Nevertheless, milestones are often confused with tasks and other project management tools such as phases, goals, and deliverables.
Let's see how they're different.
Know the Difference Between Project Milestones and Other Terms
Project management uses different tools to streamline project-related processes in different ways. Here’s how milestones contrast with other similar concepts.
Project Milestone vs Goal
A goal is usually described as something you strive for. For example, if you’re creating an app, your end goal will be a ready-to-use application. In this case, milestones will be the checkpoints that signify the achievements and changes of status along the way, such as creating a wireframe, getting project approval, getting test feedback from real users, achieving certain results, and so on.
Milestone vs Task
Tasks are all the things your team needs to do to reach a goal. In the case of app development, some sample tasks could be creating a user roadmap, identifying user groups, and designing the user interface. A milestone results from completing a certain group of tasks.

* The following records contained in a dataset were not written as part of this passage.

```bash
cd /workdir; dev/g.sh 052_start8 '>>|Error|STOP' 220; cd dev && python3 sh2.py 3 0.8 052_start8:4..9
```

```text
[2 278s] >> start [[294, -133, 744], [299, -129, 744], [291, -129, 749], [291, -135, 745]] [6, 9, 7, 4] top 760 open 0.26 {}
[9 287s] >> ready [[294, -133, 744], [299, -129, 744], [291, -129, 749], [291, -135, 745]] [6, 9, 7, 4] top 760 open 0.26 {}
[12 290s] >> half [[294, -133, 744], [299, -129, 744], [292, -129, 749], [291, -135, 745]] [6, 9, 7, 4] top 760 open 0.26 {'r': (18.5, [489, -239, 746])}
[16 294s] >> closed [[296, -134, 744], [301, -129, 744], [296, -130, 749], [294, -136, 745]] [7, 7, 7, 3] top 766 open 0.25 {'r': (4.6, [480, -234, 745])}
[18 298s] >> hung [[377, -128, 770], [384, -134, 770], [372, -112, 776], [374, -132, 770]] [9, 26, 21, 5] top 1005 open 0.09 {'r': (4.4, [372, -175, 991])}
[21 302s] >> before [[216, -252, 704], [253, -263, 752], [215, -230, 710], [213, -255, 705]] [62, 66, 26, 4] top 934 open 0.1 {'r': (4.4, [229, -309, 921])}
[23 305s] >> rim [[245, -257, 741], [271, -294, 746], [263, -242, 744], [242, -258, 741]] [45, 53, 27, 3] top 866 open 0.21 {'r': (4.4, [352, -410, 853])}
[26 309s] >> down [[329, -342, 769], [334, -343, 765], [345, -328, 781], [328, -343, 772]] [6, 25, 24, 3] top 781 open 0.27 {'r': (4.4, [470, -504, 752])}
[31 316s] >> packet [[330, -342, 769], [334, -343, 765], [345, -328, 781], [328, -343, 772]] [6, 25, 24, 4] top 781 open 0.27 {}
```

As an example, to make sure that the software meets all requirements (a milestone), you need to complete tasks such as moving the app to the testing environment, selecting the test group, and creating scripts.
Milestone vs Project Phase
Project phases are broader sections of a project, such as initiating, planning, executing, monitoring and controlling, and closing. Each phase includes specific tasks. For example, during the planning phase of app development, the project management team and client work together to identify the team composition, create the project scope, and analyze markets and target audiences.
Milestones can indicate the transition from one phase to another or mark the completion of important tasks during each phase. In the case above, useful milestones could be having a team assembled, having a clear scope of work, and having a complete market and TA analysis.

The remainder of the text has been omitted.